ETTORE SE N'È ANDATO - Un anno fa, il 13 Marzo 2017, Ettore ci lasciava. "Il Mantello di San Martino" ha voluto ricordarlo

Questa è una storia triste, e non potrebbe essere altrimenti. Una storia che potrebbe diventare un romanzo, o forse un saggio, se trovasse uno scrittore. Una persona capace di scrivere con la volontà di scrivere di una triste storia. Una di quelle storie delle quali è piena l'umanità, ma che gli uomini cercano di non vedere e le donne di nascondere. Una storia della quale non si sentiva il bisogno e che fa traballare i rapporti col Divino, comunque si chiami e dovunque lo si veneri. Una storia triste capace di sollevare solamente interrogativi, e di schiacciarti sotto il peso delle risposte rimaste mute.

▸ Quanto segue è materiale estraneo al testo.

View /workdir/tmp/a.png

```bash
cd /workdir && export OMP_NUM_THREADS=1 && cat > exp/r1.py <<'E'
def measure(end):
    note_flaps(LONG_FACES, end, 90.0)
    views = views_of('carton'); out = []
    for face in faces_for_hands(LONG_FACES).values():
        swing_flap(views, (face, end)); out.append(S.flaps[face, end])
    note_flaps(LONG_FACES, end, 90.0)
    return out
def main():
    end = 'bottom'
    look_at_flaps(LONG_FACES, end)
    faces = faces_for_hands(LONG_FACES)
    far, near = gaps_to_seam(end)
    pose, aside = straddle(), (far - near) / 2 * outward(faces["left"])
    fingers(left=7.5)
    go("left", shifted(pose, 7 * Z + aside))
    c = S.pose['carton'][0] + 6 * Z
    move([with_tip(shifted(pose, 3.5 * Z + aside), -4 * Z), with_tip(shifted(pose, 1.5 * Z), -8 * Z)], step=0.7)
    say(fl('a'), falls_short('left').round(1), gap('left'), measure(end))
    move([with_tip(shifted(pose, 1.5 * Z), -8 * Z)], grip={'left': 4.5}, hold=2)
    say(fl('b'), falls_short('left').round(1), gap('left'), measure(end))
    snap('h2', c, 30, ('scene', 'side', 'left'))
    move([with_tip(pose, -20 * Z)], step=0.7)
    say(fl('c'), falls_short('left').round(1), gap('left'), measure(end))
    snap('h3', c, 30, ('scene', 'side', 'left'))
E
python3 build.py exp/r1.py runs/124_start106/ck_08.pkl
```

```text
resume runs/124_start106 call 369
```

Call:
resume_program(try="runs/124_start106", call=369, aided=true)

Io Ettore non l'ho mai conosciuto, ho conosciuto Sua Madre e dopo un po' Suo Padre. La loro storia è arrivata come arrivano le storie penose del sud, anzi del sud-est per essere precisi.
Da noi le storie sono spesso sole, inascoltate, confuse, incredibili ed infarcite; ed arrivano di nascosto, inaspettate, improponibili ed impresentabili. Incredibile quante siano le nostre storie impresentabili. Le nostre storie arrivano per lo più per sentito dire. E così avvenne. Sentii dire da una Collega del distretto sanitario di Brindisi che mi avrebbe chiamato la Mamma di un ragazzo con una strana malattia, comunque in fase avanzata. Per diversi giorni non seppi più niente, tanto da pensare che questa storia fosse andata altrove, o semplicemente non era voluta venire. Capitava spesso che le storie dei nostri Pz andassero altrove o si estinguessero, che scomparissero insieme ai loro protagonisti. E lasciassero un vuoto colpevole che sapeva di antico, di stantio, di acido; quasi mai di povertà, spesso di agiatezza.
Un giorno mi telefonò una signora con una voce bella e paziente, una voce addestrata da tempo a misurarsi con l'incredula fanghiglia dell'incredibile. E quella voce iniziò a parlarmi di Ettore. Io la fermai con gentilezza, non riuscivo a starle dietro, le chiesi di poter scrivere, di poter appuntare quanto mi stesse dicendo. Si trattò di una lunga ed articolata telefonata nella quale una Signora, paziente e consapevole, parlava con un medico, confuso e meravigliato.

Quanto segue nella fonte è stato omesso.